这个动作持续了十四年。我把她从第一次坠落中接住,她在他内心,那个少年的内心一直没有落地。可下坠本身也是一种姿态——她一直在落,少年也一直在成长,他们之间就这样形成了一种永恒的悬停。
虽然拍摄过程嘻嘻闹闹,又累又烦琐,灯具的烘烤声,伴随着窗外不耐烦的狗叫,但拍出的图像却真实的把我拉入一个少年内心尘封的角落中。我呆坐在电脑前,在最后一次校准完声轨后,看着图片在图像软件中蒙上了旧照片的一层雾后,那股“亡妻回忆录”的味道突然从鼻头反噬到前额叶…

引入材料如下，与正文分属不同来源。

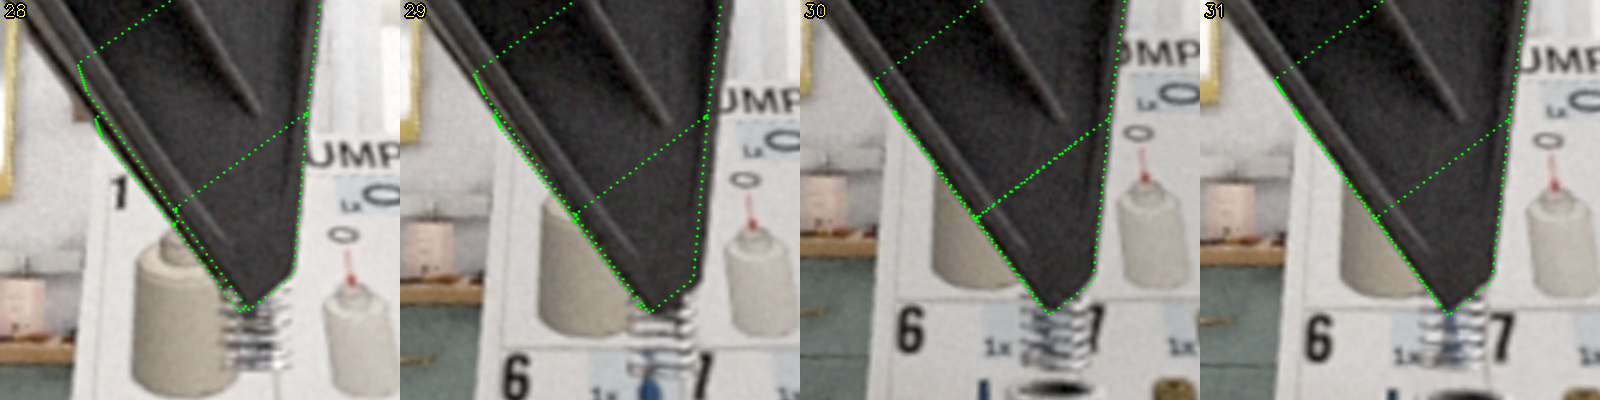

旧照片里的我,似乎真的演出了沉重的下坠感。这种无力感无关乎体态身姿是否轻盈,而是再纤弱的身体,在死亡中,都会凝固成一块石。都我常在想,荒木经惟拍摄阳子的时候,阳子还在看他。镜头内外,目光往来,那是活人之间的角力。荒木的相机里有阳子的遗容。我的记忆里全是她最后的姿势——不是在病床上,而是那天午后她从阳台推门进来的样子,光从她身后涌过来,像要把她吃掉。她笑着说:“我好像瘦了很多。”那条碎花裙子空荡荡地挂在她身上,风一吹,像一面投降的旗。
恋shi行为,从精神分析角度看,是施虐倾向向受虐倾向的转化,也是自恋性依恋的极致体现。他不再是毁灭者,而是成为了shi 体的“守护者”和“爱人”。shi 体失去了反抗能力,成为了绝对安全、永不背叛的依恋对象。这满足了他对爱情“永恒性”和“纯粹性”的病态追求-- 即爱欲与死欲的合谋。
“我的施虐,是拒绝让她消失。
我的受虐,是她永远不会回来。”
这大概就是🧊恋和虐恋两条荆棘的交集之处。
有人说这是爱。
有人说这是病。
荒木经惟说,他拍阳子的遗容,是因为不想忘记。我理解这种说法,但我知道那只是说给外人听的。真相是——他不想她被忘记。
而我们——不会让她被忘记。
这也许是🧊恋定拍历史上一次里程碑式的作品,但在漫长的死亡的黑夜里,应盛开一朵妖冶而冰冷的黑色玫瑰。